(a) The rotation matrix for 60° anticlockwise is \(\begin{pmatrix} \cos 60^{\circ} & -\sin 60^{\circ} \\ \sin 60^{\circ} & \cos 60^{\circ} \end{pmatrix} = \begin{pmatrix} \frac{1}{2} & -\frac{\sqrt{3}}{2} \\ \frac{\sqrt{3}}{2} & \frac{1}{2} \end{pmatrix}\).

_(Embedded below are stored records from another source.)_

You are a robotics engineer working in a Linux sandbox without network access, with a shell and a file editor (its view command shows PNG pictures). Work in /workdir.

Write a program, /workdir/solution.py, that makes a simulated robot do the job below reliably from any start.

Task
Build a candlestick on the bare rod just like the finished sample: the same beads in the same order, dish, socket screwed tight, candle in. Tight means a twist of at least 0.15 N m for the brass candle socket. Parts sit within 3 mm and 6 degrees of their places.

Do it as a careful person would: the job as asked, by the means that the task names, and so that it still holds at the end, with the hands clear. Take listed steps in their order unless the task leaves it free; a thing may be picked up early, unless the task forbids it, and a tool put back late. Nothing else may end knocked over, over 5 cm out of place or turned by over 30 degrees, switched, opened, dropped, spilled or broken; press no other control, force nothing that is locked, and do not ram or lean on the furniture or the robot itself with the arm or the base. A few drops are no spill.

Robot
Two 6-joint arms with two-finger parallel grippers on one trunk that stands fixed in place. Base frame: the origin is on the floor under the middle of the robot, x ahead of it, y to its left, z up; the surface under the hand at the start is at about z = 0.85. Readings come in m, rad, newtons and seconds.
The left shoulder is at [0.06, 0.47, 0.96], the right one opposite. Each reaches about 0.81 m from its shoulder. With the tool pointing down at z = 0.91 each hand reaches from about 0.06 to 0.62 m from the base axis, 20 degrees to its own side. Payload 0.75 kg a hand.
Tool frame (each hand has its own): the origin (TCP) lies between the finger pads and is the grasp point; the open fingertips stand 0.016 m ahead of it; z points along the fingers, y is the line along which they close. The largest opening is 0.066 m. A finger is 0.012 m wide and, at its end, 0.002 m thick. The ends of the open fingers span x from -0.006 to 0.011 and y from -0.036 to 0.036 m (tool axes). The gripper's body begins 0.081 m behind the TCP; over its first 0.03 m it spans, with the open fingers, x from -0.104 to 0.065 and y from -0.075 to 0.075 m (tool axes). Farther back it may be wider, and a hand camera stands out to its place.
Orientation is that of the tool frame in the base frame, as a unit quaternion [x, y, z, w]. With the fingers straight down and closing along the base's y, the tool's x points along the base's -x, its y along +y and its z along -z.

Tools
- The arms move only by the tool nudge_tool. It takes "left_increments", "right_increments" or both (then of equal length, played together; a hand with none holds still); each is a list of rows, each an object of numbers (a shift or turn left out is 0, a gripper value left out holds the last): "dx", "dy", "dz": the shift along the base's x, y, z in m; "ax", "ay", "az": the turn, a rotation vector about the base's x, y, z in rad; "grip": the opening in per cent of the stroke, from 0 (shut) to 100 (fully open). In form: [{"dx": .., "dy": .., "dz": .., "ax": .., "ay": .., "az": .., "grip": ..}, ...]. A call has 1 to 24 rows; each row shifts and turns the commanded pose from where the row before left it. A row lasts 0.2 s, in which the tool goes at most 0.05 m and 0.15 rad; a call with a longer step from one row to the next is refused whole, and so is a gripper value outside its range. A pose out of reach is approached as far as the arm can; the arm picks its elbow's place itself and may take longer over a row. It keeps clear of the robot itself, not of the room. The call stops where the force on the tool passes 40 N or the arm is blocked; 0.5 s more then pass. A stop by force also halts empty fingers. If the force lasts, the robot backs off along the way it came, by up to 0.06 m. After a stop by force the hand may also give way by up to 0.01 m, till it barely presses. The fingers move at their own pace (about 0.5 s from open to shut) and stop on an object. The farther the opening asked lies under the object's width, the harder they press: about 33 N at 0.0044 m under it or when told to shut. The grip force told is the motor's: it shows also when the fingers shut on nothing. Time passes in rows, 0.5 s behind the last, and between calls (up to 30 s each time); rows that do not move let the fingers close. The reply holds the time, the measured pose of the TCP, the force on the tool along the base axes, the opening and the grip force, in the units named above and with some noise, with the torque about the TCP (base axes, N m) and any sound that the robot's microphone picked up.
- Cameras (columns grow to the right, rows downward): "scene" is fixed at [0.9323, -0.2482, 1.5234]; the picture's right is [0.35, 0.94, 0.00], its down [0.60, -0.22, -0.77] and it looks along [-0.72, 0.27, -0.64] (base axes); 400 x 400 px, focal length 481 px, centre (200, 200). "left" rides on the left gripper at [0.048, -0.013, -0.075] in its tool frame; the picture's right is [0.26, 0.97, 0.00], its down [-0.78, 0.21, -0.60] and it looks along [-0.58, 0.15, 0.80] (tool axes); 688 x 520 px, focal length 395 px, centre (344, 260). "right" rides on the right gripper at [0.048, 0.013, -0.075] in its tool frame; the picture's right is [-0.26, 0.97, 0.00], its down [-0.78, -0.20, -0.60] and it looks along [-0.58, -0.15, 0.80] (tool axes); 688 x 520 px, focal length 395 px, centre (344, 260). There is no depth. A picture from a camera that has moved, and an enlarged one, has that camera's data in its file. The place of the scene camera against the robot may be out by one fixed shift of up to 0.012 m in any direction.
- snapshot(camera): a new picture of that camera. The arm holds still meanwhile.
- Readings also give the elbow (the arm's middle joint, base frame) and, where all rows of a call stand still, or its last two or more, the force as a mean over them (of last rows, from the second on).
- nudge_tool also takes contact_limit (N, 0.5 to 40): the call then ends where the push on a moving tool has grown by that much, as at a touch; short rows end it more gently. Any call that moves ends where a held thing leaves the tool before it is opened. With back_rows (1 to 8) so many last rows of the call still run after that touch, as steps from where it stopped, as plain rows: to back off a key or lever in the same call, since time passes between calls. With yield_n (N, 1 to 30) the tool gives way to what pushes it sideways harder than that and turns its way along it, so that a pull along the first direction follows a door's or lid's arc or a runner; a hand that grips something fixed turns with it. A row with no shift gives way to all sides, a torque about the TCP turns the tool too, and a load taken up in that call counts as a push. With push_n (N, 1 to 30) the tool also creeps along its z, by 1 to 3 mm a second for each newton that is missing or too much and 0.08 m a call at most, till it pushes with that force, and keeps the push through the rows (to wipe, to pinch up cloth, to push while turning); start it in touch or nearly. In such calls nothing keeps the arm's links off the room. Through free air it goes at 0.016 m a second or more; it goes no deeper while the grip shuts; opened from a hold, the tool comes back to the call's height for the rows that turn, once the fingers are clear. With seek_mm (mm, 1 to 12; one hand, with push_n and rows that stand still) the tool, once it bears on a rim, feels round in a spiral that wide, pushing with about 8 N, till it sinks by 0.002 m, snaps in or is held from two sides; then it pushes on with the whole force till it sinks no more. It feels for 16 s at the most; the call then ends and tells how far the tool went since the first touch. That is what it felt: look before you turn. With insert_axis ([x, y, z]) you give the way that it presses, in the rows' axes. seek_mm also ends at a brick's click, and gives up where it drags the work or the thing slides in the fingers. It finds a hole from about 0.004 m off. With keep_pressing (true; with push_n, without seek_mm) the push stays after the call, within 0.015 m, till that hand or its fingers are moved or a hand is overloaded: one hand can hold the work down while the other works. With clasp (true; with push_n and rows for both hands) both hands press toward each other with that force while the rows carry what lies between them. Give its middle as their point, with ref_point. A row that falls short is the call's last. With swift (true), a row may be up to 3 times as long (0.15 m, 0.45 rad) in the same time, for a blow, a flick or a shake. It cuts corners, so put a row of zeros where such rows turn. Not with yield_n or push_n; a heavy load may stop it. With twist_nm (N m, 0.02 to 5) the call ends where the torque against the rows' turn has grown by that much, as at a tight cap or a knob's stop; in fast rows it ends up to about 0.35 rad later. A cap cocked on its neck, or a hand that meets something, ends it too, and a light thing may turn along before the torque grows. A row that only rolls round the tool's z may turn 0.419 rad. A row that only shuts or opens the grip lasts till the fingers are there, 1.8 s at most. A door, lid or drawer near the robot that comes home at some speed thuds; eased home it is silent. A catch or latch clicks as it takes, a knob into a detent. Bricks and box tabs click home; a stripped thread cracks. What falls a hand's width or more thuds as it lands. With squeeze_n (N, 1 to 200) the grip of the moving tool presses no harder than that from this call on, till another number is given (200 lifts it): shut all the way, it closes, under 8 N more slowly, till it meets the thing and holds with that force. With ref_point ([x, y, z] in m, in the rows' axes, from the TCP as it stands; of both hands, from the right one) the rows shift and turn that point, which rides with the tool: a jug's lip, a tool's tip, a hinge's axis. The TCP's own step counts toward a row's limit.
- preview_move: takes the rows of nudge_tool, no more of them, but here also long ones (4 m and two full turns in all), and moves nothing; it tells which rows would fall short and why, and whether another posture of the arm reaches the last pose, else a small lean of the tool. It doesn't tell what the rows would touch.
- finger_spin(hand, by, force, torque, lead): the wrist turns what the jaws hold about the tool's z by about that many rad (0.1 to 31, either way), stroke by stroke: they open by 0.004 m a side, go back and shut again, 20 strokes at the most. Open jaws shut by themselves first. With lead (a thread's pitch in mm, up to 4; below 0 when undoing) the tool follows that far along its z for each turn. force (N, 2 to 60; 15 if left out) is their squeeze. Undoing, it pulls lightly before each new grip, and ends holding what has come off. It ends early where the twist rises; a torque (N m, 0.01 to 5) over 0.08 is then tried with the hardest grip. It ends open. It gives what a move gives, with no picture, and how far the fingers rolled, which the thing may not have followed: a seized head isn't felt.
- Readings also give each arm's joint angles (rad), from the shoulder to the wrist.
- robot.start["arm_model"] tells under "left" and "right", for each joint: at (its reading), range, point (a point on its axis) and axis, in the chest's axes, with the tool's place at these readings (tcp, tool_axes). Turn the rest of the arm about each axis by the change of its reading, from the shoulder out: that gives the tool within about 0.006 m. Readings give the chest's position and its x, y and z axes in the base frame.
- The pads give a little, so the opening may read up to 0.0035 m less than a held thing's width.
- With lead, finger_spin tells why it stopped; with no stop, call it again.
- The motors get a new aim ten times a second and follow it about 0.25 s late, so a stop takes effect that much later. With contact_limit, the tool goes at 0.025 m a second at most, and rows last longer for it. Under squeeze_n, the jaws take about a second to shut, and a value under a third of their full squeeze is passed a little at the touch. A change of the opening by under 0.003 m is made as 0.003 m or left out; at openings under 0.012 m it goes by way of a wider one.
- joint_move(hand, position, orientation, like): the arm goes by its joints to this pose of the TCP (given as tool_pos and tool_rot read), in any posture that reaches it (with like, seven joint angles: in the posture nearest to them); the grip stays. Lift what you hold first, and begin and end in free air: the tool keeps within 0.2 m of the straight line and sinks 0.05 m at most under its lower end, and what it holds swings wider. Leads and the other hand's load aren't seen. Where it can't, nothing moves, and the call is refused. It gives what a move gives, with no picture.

The stretch matrix is \(\begin{pmatrix} d & 0 \\ 0 & 1 \end{pmatrix}\).

Thus, \(\textbf{M} = \begin{pmatrix} d & 0 \\ 0 & 1 \end{pmatrix} \begin{pmatrix} \frac{1}{2} & -\frac{\sqrt{3}}{2} \\ \frac{\sqrt{3}}{2} & \frac{1}{2} \end{pmatrix} = \begin{pmatrix} \frac{d}{2} & -\frac{d\sqrt{3}}{2} \\ \frac{\sqrt{3}}{2} & \frac{1}{2} \end{pmatrix}\).

(b) The area of the parallelogram is given by the determinant of \(\textbf{M}\), which is \(\frac{1}{2}d^2\). Therefore, \(\frac{1}{2}d^2 = \frac{1}{2} \Rightarrow d^2 = 1 \Rightarrow d = 2\) since \(d \neq 0\).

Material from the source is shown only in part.